#299
"The prospect of solving chess in a brute force manner hinges on a breakthrough in scalability in quantum computing."
++ A quantum computer is the only way for strongly solving chess i.e. a 32-men table base.
Weakly solving chess takes 5 years on present cloud engines. Sveshnikov 'practically exhausted' B33 in 1988 on his own, without engines, without table bases. So to do 499 times more with cloud engines, table bases and grandmaster assistants is plausible.
"This is an area where the physics itself isn't yet fully understood."
++ The physics is understood. Quantum computers are even commercially available for rental.

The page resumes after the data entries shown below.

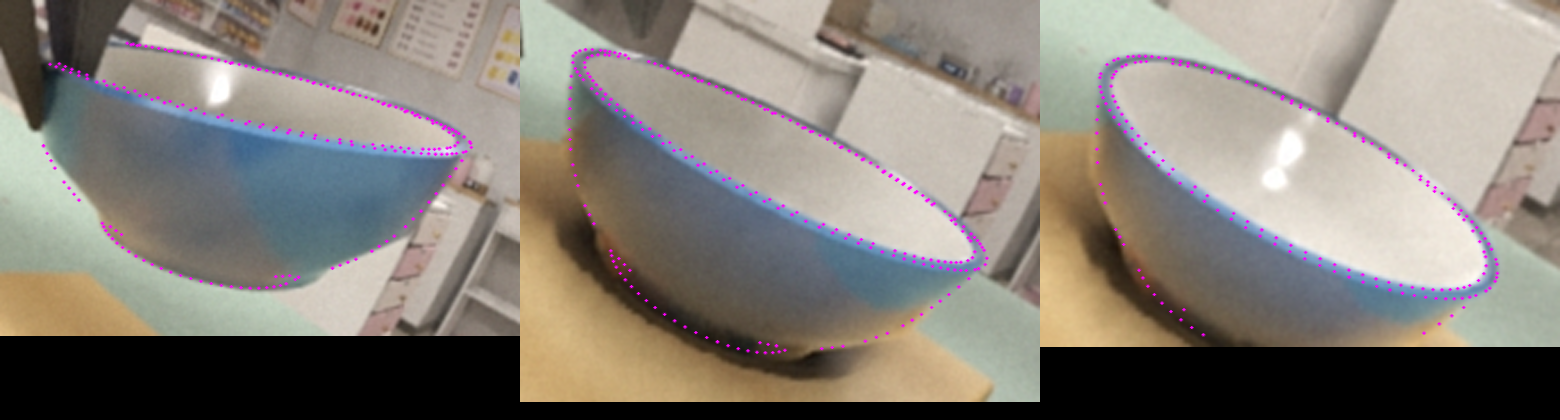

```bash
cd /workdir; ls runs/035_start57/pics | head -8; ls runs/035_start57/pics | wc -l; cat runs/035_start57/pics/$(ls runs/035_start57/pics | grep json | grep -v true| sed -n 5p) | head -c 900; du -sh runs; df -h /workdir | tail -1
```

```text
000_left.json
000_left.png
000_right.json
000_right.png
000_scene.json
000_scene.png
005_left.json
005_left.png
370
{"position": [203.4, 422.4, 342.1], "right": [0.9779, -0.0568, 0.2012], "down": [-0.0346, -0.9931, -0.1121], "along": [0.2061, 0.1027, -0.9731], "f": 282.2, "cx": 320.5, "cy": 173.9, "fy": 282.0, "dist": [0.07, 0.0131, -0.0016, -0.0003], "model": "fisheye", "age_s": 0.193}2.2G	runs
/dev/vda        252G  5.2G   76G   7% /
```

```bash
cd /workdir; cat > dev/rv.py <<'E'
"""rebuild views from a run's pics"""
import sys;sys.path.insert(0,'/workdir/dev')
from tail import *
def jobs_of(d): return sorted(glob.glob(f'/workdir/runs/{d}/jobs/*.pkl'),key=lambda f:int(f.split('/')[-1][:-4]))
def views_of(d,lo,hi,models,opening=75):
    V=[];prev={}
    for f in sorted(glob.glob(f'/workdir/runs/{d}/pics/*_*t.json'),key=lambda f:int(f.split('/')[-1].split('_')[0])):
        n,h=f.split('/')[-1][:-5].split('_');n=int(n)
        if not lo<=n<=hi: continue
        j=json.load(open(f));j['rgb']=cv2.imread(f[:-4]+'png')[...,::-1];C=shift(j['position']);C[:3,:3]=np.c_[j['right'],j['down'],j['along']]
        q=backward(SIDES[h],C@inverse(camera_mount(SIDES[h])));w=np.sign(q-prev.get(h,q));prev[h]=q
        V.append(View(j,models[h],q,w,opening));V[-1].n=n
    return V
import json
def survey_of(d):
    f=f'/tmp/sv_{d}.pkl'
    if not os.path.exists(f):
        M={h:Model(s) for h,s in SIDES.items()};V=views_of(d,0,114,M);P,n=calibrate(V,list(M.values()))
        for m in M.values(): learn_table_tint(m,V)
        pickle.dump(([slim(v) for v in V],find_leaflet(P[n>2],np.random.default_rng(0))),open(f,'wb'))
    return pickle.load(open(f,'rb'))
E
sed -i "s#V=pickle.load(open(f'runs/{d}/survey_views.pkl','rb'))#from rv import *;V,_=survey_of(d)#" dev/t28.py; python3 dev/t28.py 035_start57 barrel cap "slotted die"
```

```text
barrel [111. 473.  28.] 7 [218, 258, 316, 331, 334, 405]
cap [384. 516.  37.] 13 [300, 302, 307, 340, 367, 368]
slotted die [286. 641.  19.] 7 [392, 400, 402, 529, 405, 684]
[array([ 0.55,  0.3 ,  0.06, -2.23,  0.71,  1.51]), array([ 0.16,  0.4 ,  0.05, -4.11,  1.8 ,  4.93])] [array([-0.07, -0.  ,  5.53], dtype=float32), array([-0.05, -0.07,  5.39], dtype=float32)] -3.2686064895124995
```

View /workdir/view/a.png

https://www.dwavesys.com/solutions-and-products/cloud-platform/
"consider Fermat's Last Theorem"
++ Also the Four Color Theorem etc. Provability is a higher degree of truth. Also the Riemann Hypothesis and the Goldbach Conjecture are believed to be true though not yet proven.
"The way to know with absolute certainty is brute force solving, so your argument is circular...you cannot ever establish that a "chess AI" is 100% perfect until you solve the game. This whole thread was done better the first time around...this is just redundant rehashing.">>>
Of course it is but it's what they enjoy. Getting stuck in blind alleys and continually bouncing off the wall at the end only seems like progress to some.
However, a brute force full solution to chess is, at the moment, inconceivable. No way to track it, store it or evaluate it so it would have to be done via successive approximations. That's a necessary but clumsy method, since a lot of room has to be left to accomodate suprising lines.
My son works in AI. He's a physicist but his masters degree was in maths. He reckons that depicting chess mathematically is impossible. By that, he means "for a number of generations".